Il governo sta lavorando a un decreto per disciplinare l’utilizzo dei sistemi di riconoscimento facciale da parte delle forze dell’ordine, adeguando la normativa italiana all’AI Act europeo. Il provvedimento è attualmente all’esame delle commissioni parlamentari e definisce i casi in cui la tecnologia potrà essere impiegata per finalità di sicurezza e di indagine.
Il riconoscimento facciale non si limita a confrontare due fotografie: il software trasforma il volto in un insieme di dati biometrici, basati su caratteristiche come la distanza tra gli occhi, la forma della mandibola e degli zigomi. Questi dati vengono poi confrontati con quelli presenti negli archivi disponibili, restituendo un elenco di possibili corrispondenze con un diverso grado di probabilità.

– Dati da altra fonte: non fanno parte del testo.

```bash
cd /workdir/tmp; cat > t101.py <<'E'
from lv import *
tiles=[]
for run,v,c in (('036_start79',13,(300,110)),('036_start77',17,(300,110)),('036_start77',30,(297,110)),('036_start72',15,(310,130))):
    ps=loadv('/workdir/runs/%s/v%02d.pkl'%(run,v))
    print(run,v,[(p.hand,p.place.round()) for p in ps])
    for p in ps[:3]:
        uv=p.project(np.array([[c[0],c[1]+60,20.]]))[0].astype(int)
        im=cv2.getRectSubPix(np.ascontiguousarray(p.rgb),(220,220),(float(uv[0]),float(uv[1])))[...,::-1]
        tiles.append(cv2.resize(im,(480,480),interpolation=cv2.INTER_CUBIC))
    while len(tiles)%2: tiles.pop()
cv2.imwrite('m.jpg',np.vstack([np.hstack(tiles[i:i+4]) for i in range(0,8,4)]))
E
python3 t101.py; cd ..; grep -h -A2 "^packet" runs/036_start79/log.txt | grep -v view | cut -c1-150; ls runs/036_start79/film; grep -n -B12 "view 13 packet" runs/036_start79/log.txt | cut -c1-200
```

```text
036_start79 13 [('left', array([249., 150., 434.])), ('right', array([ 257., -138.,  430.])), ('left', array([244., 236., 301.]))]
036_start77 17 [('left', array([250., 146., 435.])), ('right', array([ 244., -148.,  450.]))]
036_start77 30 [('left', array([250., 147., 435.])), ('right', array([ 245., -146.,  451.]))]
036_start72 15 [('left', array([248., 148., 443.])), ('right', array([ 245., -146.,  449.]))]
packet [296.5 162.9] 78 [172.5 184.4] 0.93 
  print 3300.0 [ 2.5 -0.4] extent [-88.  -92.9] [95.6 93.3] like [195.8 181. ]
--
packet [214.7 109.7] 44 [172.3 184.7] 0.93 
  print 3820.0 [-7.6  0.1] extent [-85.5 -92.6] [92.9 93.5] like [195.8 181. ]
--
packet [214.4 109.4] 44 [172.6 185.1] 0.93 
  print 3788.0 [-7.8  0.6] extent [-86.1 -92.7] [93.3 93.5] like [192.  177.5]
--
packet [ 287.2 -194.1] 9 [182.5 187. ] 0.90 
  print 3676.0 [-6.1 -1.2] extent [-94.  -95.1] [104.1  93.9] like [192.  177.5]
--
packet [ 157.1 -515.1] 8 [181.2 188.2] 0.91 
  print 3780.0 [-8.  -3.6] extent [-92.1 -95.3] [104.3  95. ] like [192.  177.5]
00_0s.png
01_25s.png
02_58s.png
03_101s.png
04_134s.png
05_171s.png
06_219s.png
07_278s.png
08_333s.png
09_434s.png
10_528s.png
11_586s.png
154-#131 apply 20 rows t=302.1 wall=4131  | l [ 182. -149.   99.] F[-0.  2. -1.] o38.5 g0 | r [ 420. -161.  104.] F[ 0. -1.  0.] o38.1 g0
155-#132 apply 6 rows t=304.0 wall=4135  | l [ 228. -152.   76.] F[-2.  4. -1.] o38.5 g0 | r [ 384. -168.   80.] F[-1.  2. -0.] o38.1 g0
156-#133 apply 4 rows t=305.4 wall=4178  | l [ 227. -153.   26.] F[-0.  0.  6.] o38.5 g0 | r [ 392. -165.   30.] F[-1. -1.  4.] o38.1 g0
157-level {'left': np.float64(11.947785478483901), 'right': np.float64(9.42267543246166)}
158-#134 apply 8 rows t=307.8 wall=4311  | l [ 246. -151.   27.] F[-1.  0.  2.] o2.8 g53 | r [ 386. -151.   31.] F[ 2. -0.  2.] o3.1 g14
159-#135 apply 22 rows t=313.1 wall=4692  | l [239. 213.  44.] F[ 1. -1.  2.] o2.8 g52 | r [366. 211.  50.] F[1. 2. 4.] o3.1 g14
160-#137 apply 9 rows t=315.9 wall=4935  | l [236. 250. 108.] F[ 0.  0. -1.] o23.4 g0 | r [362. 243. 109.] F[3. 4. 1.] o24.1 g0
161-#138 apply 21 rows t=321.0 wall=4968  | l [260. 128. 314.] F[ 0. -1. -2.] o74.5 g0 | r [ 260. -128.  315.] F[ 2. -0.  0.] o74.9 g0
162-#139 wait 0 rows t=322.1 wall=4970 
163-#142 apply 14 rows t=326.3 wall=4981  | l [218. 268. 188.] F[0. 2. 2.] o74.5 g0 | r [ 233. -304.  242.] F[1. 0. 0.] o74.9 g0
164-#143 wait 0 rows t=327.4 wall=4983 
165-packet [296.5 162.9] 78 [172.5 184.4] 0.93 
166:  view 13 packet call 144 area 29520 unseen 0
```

Quando potrebbe essere utilizzato
Il testo del decreto prevede due principali modalità di impiego.
La prima riguarda il riconoscimento facciale in tempo reale, consentito soltanto in situazioni eccezionali, come la prevenzione di una minaccia grave e imminente – ad esempio un attentato terroristico – oppure per la ricerca di persone scomparse, sequestrate o vittime di tratta. In questi casi sarebbe necessaria l’autorizzazione del pubblico ministero, salvo situazioni d’urgenza che prevedono una convalida successiva.
La seconda riguarda invece i sistemi di videosorveglianza già installati. Dopo la commissione di un reato, le immagini potrebbero essere analizzate con software di intelligenza artificiale per identificare soggetti già indiziati, confrontando i dati con banche dati autorizzate.
Il punto più controverso
Le maggiori polemiche riguardano la possibilità di raccogliere dati biometrici in luoghi pubblici o durante eventi considerati sensibili sotto il profilo dell’ordine pubblico.
Secondo il testo, le telecamere potrebbero acquisire automaticamente le immagini e i dati biometrici delle persone presenti, conservandoli fino a sette giorni. Se in quel periodo venisse commesso un reato, quei dati potrebbero essere utilizzati per effettuare i confronti necessari alle indagini.
Il governo sostiene che la semplice raccolta dei dati e il loro utilizzo ai fini del riconoscimento rappresentino due fasi distinte e che l’identificazione vera e propria scatterebbe solo dopo un reato.
I rilievi del Garante e dell’Unione europea
Proprio questo meccanismo ha sollevato le principali criticità. Il Garante per la protezione dei dati personali, pur esprimendo un parere favorevole con osservazioni, ha chiesto di chiarire che l’analisi dei dati biometrici possa avvenire esclusivamente in presenza di un reato e non in modo preventivo. Inoltre ha giudicato troppo generica la definizione dei luoghi nei quali il sistema potrebbe essere attivato, ritenendo che possa aprire la strada a forme di sorveglianza estesa.
Anche la Commissione europea ha richiamato l’attenzione sulla compatibilità del decreto con l’AI Act, ricordando che il regolamento vieta, salvo limitate eccezioni, il riconoscimento facciale negli spazi pubblici accessibili alla popolazione e consente deroghe solo per ricerche mirate relative a persone sospettate o condannate per reati.
Il confronto con altri Paesi
In Europa l’approccio varia da Stato a Stato. La Svezia ha autorizzato il riconoscimento facciale in tempo reale soltanto per casi di estrema gravità, come sequestri di persona o minacce imminenti, sempre con il controllo dell’autorità giudiziaria.
La Germania sta valutando una normativa che limita il confronto delle immagini a elenchi di sospetti già individuati, senza acquisire i dati biometrici di tutti i cittadini presenti in un luogo pubblico.
In Francia, invece, sono stati autorizzati sistemi di videosorveglianza intelligente capaci di individuare comportamenti anomali o situazioni di rischio, ma senza procedere al riconoscimento biometrico delle persone.
Il testo italiano potrà ancora essere modificato sulla base dei pareri parlamentari e delle osservazioni delle autorità competenti, prima dell’approvazione definitiva prevista entro il 10 ottobre.